When the concentration of salt reaches 5%, the overall growth rate will be affected and drop a lot. After that, the role of GroESL and global regulators appeared. It exceeded the control group and T7 with the highest growth efficiency. But T7 is still at the bottom. In the end, when the salt content reaches 7%, the growth efficiency of all three groups will be almost zero because of the too high salt concentration, which means that it is almost impossible for them to grow at this time because it has become very difficult for them to survive under that condition.
Growth of colonies
We verified the number of colonies formed by different strains under different salt concentrations. Z represents the insertion of InP, EC20, gro promoter and IrrE global regulators to increase salt tolerance and heavy metal adsorption capacity, gro represents the insertion of only gro promoter and IrrE global regulators to improve salt tolerance, and C represents the control group without any insertion. From the following chart, it can be seen that the colonies formed by three different strains in saline gradually decrease with the increase of salt concentration. The strain represented by Z has always formed the fewest colonies among the three strains, because it has not only inserted the gro promoter and the ire fragment for improving salinity tolerance, but also inserted the EC20 and InP fragments for adsorbing heavy metals, which makes it too burdensome to grow as fast as other strains. When the concentration of saline reaches 20%, the strain represented by Z basically stops growing.

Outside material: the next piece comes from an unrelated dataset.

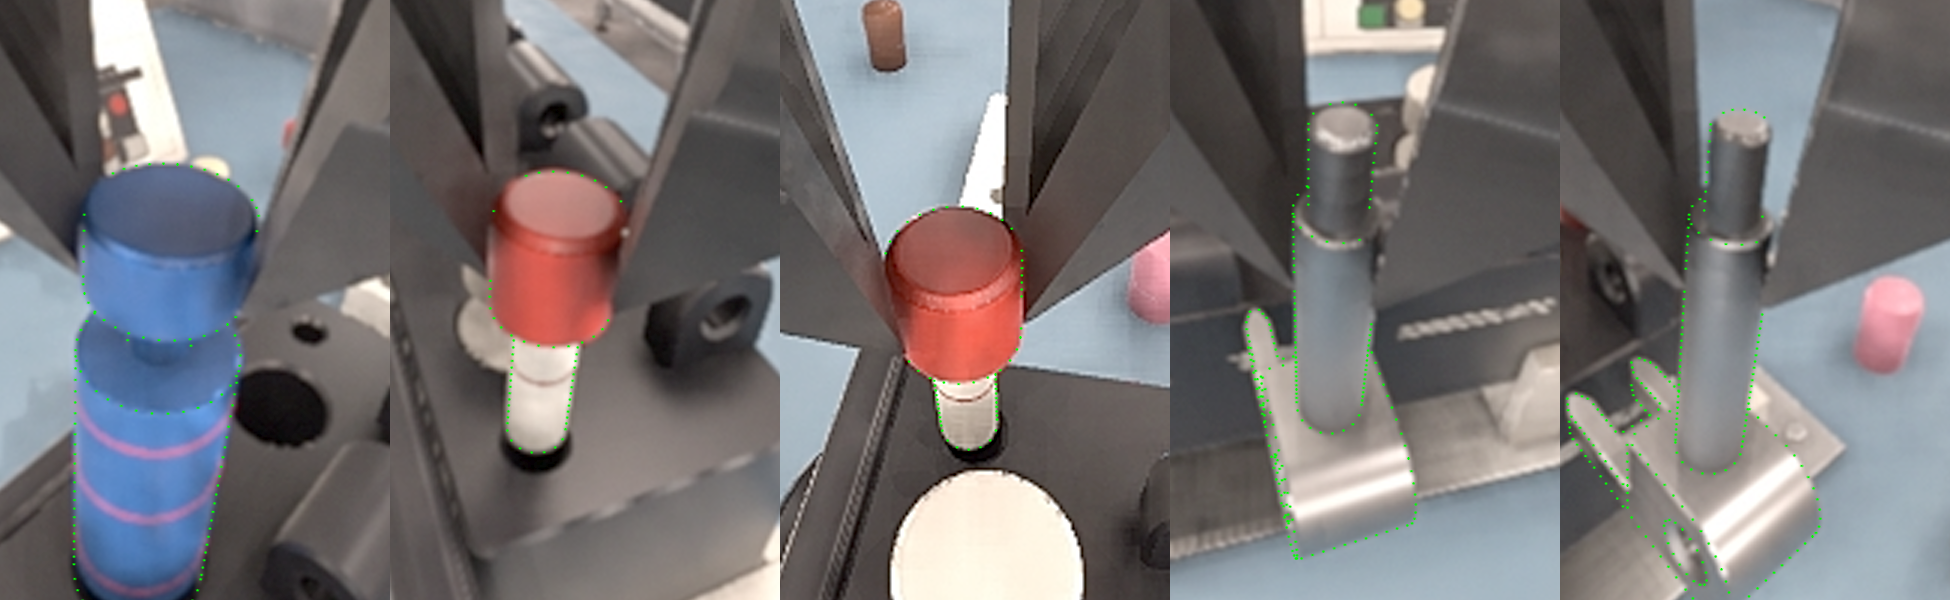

The strain represented by gro has always been the fastest growing strain because it only inserts the gene fragments of the gro promoter and the ire global regulator, which does not make its growth burden heavier, and the insertion of the ire global regulator improves its salt tolerance so that it can grow better in saline. The strain represented by gro basically stopped growing when the saline concentration reached 25%.